The home secretary, David Blunkett, defended the decision to reclassify
cannabis, saying there was little point in pretending to young people that
it was as dangerous as crack cocaine and heroin.

The change, which comes into effect next Thursday, was first recommended by
the government's advisory committee on drug abuse more than 20 years ago.

Mr Blunkett dismissed criticism earlier this week from the British Medical
Association which said that chronic cannabis smoking can increase the
likelihood of heart disease, lung cancer, bronchitis and emphysema.

The home secretary claimed this was a reversal of the BMA welcome that
greeted his announcement two years ago that the law would be relaxed.

He insisted that the government was not sending out a confused message.

He said: "I want a transparent, non-variable, understandable policy across
the country, where we as politicians take hands-on responsibility for the
decisions about classification, and therefore the response, whether the
police go for class A dangerous drug pushers and users that kill or whether
we go for small possession of cannabis."

Currently, individual forces adopt their own policies towards cannabis
possession.

"It is also important that we respond to the cry from some families of drug
users who said to me that if you confuse our children by saying pretty much
that cannabis is the same as crack or heroin, when they take cannabis and
find out it isn't, they don't believe the message when they go on to heroin
and crack," Mr Blunkett said.

Further mixed signals from Downing Street on drugs policy include the
latest "blue skies" thinking from Lord Birt, who has reportedly suggested
prison sentences of up to seven years for heroin use. Such a move would
meet resistance, not least because the further criminalisation of addicts
contradicts current thinking on treatment rather than prison.

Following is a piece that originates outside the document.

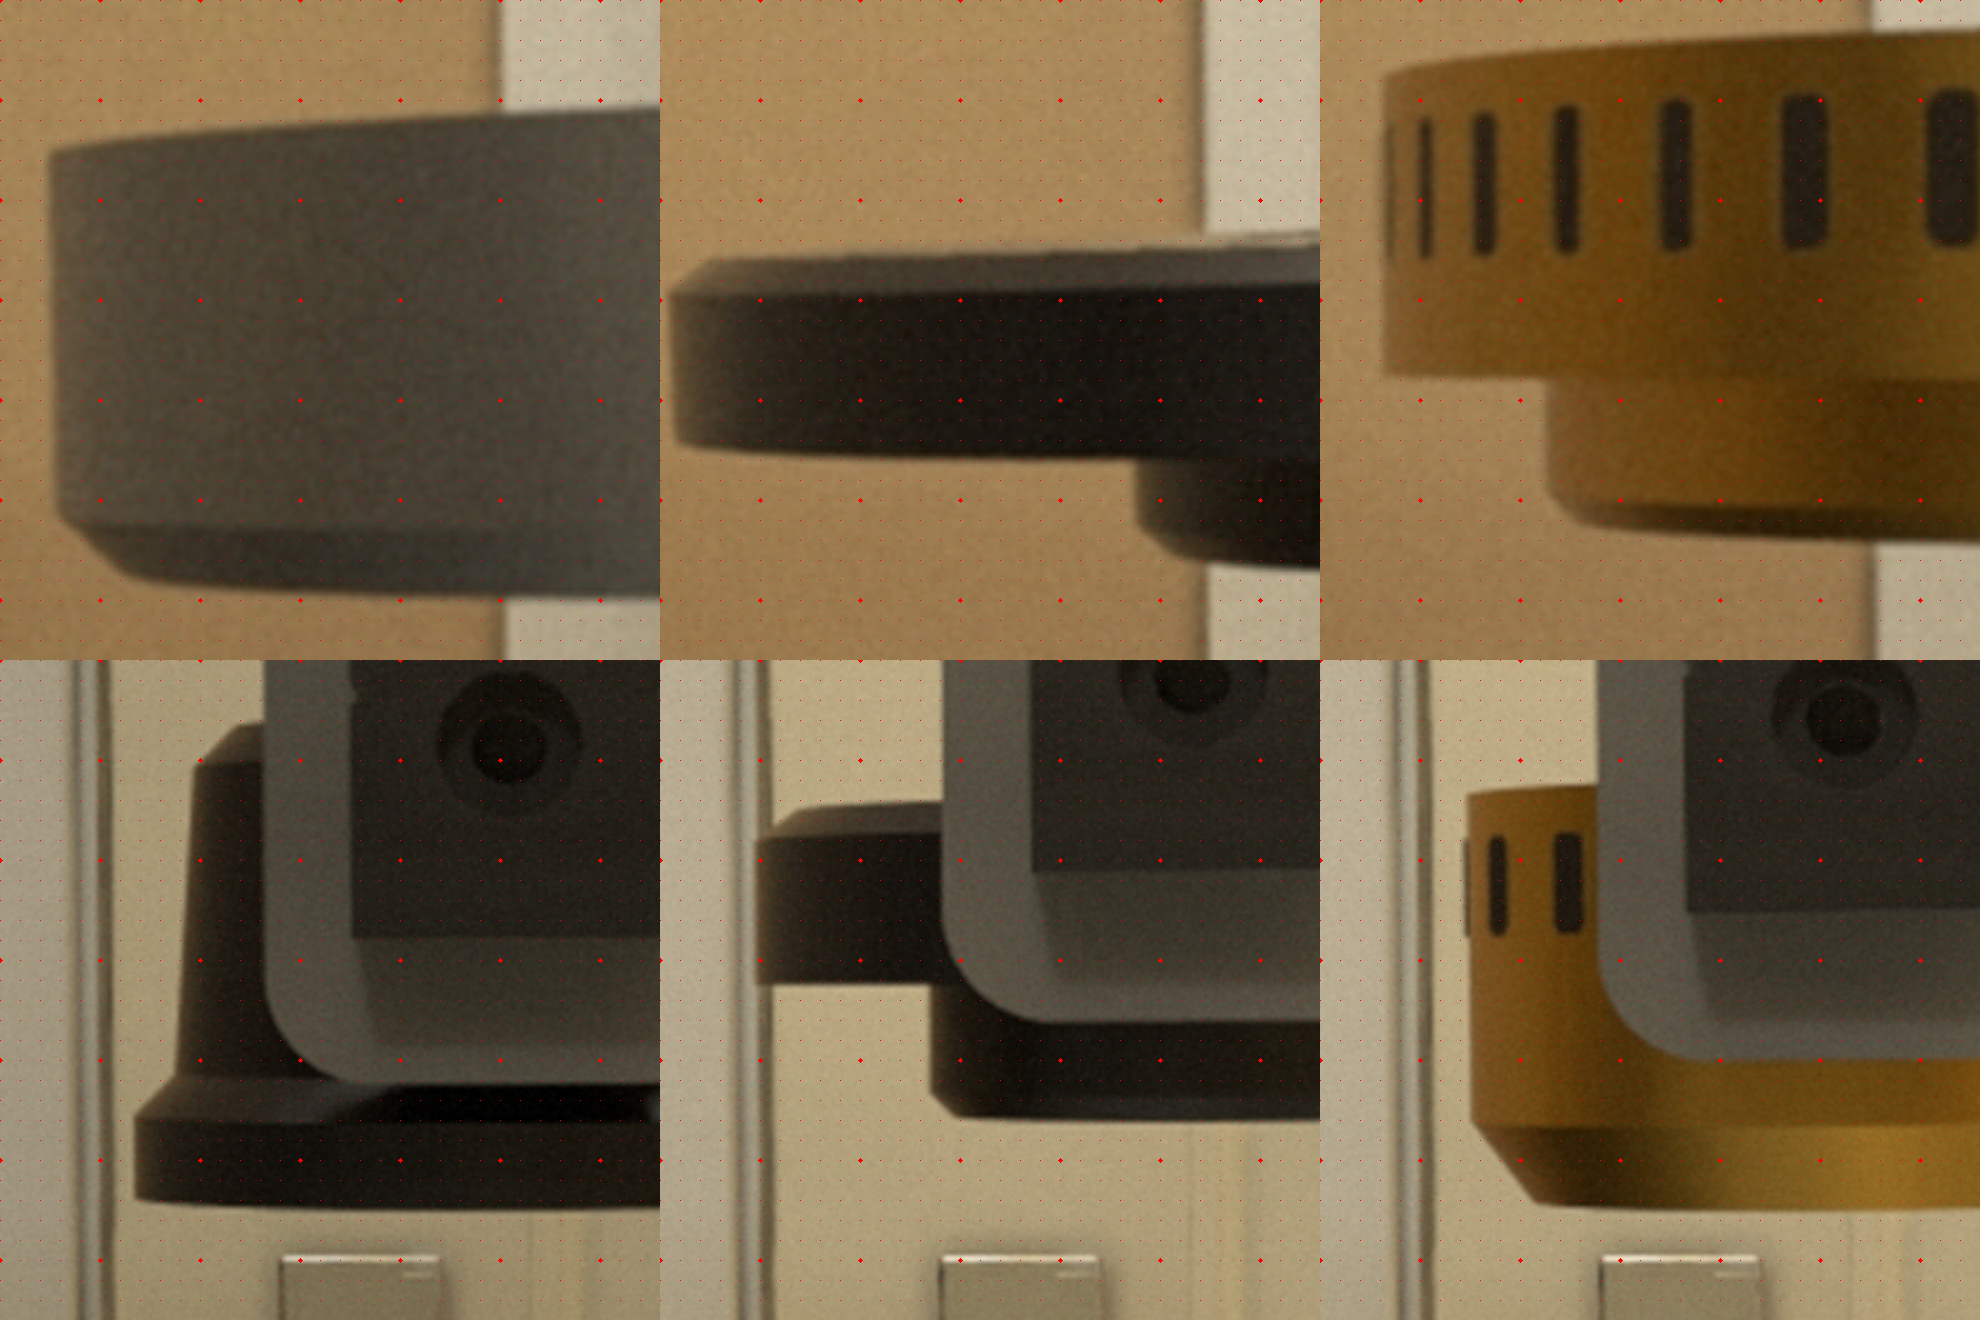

Meanwhile the British Lung Foundation said it welcomed the government's
advertising campaign on reclassification, but reminded people of the health
risks involved.

Its chief executive, Dame Helena Shovelton, said: "Research carried out by
the charity found that smoking cannabis alone can cause severe lung damage.

"We understand that some people with long-term chronic conditions may smoke
cannabis for medicinal purposes, but it is vital that people are fully
aware of the dangers."

Learning a lesson

- From next Thursday cannabis will be reclassified as a class C drug, which
covers the least harmful of the illegal drugs, including GHB, anabolic
steroids and tranquillisers such as Valium.

- It will remain illegal to have, give away or deal in cannabis. Possession
with intent to supply is also illegal, as is growing cannabis plants.
Dealing and possessing with intent to supply will still carry a 14-year
maximum sentence plus an unlimited fine.

- The penalties for possession are changing. The maximum prison sentence is
being reduced from five years to two. New police guidelines will mean that
what happens to most of the 90,000 people a year who are currently arrested
for cannabis possession will change.

- If you are over 18 and the police find you with cannabis it is likely
that it will be confiscated and you will be warned. But if you are smoking
a joint in a public place, or near where there are children, such as a
school, or where public order is at risk, you will be arrested and possibly
fined. Those repeatedly arrested for cannabis offences will be prosecuted.

- If you are under 18 and it is your first offence of cannabis possession
you will normally be arrested, taken to a police station and given a
warning or reprimand. But if you have been caught before, you will either
be given a final warning or be charged. When you get a warning you are
referred to the local youth offending team.

- It remains illegal to pass drugs among friends or allow people to smoke
cannabis in your home; and if you are caught smoking cannabis in a club the
police will have the power to prosecute the landlord or the club owner.